Plus spécifiquement, face aux nombreuses dérives constatées (dans la pratique du dropshipping ou « livraison directe » qui consiste à ce qu’un influenceur prenne uniquement en charge la commercialisation du produit et pas sa livraison, qui est, elle, réalisée par le fournisseur, l'article 6 est venu disposer que les influenceurs ont l'obligation de communiquer à l'acheteur les informations de l'article L. 221-5 du Code de la consommation ainsi que l'identité du fournisseur, et doivent s'assurer de la disponibilité des produits et de leur licéité. Les influenceurs sont rendus responsables de plein droit vis-à-vis des acheteurs en la matière.
=> S'agissant enfin des contrôles et sanctions, les influenceurs encourent une peine de prison et de fortes amendes (jusqu'à 300 000 euros) ainsi qu'une interdiction définitive ou provisoire d'exercer l'activité d'influenceur.
Les pouvoirs de la Direction générale de la concurrence, de la consommation et de la répression des fraudes (DGCCRF) en matière d'astreintes et de mises en demeure prononcées à l'encontre des influenceurs sont renforcés et permettent d’obliger l’influenceur à retirer son contenu illicite ou à se mettre en conformité sous peine d’une astreinte journalière pouvant atteindre 1% de son chiffre d’affaires.
Ce nouveau pouvoir vient compléter l’arsenal des autorités compétentes qui peuvent déjà ordonner aux prestataires du numérique, le retrait d’un contenu illicite en cas de non-respect d’une mesure d’injonction. D’autres sanctions peuvent être prononcées par l’autorité des marchés financiers (AMF) et l’autorité nationale des jeux (ANJ) selon leurs pouvoirs propres.
Les parlementaires ont enfin demandé (art. 17) au gouvernement un rapport d'évaluation de la loi dans les deux ans de sa publication ainsi que sur l'évolution des moyens de la DGCCRF en la matière. - Juin 2023 - Rapport 2022 du médiateur de l'Autorité des marchés financiers (AMF)
- Le médiateur de l’Autorité des marchés financiers (AMF)*, Madame Marielle Cohen-Branche, médiateur public référencé par la Commission d’évaluation et de contrôle de la médiation de la consommation (CECMC) a publié son rapport annuel 2022.

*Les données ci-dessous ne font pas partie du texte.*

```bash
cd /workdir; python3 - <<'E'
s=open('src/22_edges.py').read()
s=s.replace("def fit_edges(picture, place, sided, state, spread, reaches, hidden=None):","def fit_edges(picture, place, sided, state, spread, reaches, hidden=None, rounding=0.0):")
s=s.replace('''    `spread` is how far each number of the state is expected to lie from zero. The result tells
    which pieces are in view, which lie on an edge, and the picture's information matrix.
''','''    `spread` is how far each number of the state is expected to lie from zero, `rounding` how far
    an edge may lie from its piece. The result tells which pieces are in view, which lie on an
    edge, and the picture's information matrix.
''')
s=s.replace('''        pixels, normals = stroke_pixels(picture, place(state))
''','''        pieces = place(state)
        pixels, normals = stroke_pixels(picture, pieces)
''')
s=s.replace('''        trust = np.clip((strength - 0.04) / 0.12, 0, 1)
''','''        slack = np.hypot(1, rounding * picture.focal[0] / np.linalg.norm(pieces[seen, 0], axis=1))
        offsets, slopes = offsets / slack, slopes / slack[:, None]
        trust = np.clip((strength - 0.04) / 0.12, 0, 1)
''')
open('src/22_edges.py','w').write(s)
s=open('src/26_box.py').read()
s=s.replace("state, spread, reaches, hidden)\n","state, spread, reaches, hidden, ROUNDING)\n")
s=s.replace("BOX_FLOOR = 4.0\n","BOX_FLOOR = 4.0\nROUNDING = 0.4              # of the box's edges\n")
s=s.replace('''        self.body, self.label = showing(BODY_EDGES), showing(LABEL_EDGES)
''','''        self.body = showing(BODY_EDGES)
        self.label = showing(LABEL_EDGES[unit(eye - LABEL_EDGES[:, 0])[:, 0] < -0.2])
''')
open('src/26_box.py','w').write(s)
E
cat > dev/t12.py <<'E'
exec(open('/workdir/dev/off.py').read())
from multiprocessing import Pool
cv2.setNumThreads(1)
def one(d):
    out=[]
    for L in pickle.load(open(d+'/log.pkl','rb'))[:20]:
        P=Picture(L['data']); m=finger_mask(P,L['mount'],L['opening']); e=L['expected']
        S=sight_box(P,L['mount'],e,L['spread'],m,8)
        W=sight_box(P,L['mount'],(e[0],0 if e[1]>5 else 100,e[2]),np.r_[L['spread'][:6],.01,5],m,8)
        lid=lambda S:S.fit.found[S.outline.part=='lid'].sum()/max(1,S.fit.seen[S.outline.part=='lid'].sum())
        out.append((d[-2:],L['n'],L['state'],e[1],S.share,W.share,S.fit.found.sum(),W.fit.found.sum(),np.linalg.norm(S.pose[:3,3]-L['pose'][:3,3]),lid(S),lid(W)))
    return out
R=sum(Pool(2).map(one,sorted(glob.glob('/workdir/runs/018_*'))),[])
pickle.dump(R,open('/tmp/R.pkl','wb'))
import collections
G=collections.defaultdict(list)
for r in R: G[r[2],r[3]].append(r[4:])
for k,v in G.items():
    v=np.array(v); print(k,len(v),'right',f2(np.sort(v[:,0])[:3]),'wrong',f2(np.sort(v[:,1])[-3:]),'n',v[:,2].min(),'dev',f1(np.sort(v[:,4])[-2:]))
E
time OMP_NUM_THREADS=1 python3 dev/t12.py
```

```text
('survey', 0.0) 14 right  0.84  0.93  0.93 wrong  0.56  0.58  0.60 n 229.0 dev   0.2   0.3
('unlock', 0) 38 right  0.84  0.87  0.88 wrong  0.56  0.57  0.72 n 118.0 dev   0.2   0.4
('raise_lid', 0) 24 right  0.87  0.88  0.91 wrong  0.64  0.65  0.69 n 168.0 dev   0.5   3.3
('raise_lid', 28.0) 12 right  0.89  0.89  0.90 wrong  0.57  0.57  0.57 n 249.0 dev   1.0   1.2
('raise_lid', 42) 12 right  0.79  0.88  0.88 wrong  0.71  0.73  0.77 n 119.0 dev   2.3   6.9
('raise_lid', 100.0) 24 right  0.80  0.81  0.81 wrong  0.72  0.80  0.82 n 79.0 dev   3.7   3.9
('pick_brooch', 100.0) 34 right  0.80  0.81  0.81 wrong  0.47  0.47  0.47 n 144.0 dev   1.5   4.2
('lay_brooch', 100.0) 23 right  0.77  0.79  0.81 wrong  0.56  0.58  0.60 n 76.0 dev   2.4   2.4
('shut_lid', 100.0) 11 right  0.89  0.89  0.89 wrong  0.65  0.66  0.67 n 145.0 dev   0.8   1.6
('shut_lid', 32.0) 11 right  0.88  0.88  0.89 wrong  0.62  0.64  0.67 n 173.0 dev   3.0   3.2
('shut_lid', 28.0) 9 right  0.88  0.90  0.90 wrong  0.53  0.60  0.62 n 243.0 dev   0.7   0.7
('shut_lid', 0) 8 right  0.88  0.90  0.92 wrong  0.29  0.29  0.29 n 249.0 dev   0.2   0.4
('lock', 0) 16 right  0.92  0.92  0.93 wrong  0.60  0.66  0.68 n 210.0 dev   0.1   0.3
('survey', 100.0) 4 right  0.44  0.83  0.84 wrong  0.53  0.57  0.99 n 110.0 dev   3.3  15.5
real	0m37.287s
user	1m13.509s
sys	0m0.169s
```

Dans ce rapport de 68 pages, le médiateur dresse le bilan d’une année de forte activité. Le nombre de demandes de médiation reçues reste au niveau élevé de 2021. Le nombre d’avis rendus a quant à lui atteint un record : +30% par rapport à 2021 et un doublement par rapport à 2020. Le PEA, l’épargne salariale, les ordres de bourse et les crypto-actifs demeurent des thématiques de médiation très représentées dans les dossiers traités. Le rapport est également l’occasion pour le médiateur de formuler des recommandations à l’égard des professionnels.